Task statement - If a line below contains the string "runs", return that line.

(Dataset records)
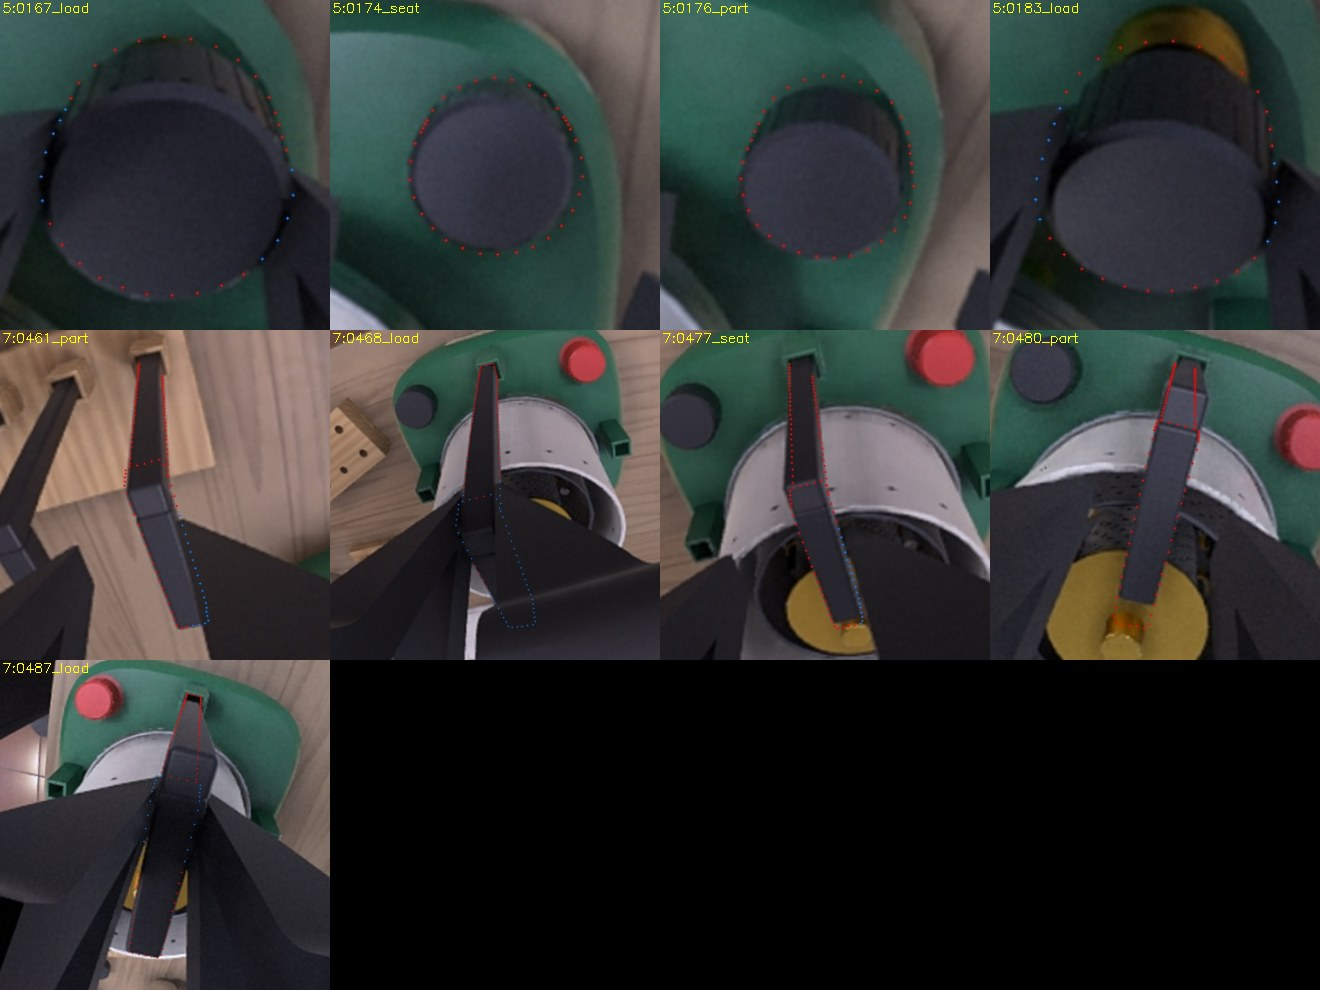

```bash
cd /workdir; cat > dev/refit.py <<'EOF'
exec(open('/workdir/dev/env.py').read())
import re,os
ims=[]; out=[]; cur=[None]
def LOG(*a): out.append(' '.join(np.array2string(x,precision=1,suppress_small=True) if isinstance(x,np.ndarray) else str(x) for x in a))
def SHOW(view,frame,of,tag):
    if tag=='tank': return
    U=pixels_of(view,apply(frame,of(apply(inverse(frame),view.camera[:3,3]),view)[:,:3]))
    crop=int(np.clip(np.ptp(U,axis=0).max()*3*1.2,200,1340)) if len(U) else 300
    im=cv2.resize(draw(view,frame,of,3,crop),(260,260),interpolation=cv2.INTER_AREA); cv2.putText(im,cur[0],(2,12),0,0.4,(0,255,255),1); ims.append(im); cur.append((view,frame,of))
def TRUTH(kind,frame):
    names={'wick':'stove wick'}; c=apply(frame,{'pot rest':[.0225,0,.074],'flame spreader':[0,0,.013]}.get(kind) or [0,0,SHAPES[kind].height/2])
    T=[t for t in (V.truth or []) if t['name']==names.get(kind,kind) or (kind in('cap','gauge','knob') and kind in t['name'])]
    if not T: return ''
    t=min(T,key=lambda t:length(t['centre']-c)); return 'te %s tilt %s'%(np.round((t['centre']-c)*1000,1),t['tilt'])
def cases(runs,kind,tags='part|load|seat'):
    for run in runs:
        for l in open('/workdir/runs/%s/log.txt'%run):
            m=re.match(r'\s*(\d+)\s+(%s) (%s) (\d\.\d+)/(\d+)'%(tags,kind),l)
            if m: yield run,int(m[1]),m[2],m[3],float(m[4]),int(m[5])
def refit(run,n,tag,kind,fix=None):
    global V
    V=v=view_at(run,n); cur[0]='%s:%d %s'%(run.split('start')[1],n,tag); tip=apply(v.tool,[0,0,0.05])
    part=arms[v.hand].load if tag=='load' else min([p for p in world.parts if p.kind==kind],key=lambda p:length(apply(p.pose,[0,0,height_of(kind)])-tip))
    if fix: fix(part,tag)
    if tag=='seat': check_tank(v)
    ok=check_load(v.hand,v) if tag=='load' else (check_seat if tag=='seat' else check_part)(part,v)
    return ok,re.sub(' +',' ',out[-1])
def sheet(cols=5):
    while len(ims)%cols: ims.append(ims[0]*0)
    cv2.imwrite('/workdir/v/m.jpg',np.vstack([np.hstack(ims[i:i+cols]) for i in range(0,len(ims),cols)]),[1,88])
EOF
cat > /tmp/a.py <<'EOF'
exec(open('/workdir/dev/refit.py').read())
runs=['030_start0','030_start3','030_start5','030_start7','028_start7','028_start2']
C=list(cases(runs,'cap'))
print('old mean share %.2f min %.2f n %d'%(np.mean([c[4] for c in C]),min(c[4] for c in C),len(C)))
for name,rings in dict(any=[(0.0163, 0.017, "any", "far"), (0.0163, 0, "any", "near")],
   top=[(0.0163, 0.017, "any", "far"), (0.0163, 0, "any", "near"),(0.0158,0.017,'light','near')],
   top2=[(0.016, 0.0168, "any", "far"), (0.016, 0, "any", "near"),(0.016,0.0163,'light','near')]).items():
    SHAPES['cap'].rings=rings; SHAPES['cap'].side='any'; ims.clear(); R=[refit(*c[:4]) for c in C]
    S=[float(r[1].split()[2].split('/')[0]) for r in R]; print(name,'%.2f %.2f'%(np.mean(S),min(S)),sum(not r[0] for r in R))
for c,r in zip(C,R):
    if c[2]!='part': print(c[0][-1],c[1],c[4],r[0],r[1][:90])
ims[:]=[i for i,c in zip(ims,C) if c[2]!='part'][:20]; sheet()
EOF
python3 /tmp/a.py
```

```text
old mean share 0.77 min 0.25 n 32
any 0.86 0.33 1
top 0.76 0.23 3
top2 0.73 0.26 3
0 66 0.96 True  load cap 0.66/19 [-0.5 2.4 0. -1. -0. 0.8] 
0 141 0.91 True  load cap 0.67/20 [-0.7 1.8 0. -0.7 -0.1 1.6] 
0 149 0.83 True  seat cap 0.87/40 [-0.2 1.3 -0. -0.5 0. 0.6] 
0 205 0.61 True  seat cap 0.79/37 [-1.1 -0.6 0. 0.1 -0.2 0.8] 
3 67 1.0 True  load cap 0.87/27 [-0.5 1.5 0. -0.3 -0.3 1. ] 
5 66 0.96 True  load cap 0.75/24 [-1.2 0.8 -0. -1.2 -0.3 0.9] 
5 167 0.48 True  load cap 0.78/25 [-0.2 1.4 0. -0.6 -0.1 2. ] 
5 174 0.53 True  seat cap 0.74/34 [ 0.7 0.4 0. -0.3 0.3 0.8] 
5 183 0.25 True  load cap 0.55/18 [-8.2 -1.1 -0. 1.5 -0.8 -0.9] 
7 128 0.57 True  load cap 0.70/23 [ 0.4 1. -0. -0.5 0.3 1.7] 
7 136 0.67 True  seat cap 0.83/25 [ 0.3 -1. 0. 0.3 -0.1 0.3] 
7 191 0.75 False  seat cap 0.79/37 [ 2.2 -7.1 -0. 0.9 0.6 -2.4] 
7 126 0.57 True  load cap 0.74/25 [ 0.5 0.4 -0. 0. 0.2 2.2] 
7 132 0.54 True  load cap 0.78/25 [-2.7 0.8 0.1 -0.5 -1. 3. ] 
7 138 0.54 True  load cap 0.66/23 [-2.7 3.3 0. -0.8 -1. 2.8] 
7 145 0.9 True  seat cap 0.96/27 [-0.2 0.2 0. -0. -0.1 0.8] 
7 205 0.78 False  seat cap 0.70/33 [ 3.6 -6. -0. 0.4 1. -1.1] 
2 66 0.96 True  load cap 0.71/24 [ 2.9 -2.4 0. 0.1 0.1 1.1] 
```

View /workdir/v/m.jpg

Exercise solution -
def cases(runs,kind,tags='part|load|seat'):
    for run in runs:
        for l in open('/workdir/runs/%s/log.txt'%run):
runs=['030_start0','030_start3','030_start5','030_start7','028_start7','028_start2']
C=list(cases(runs,'cap'))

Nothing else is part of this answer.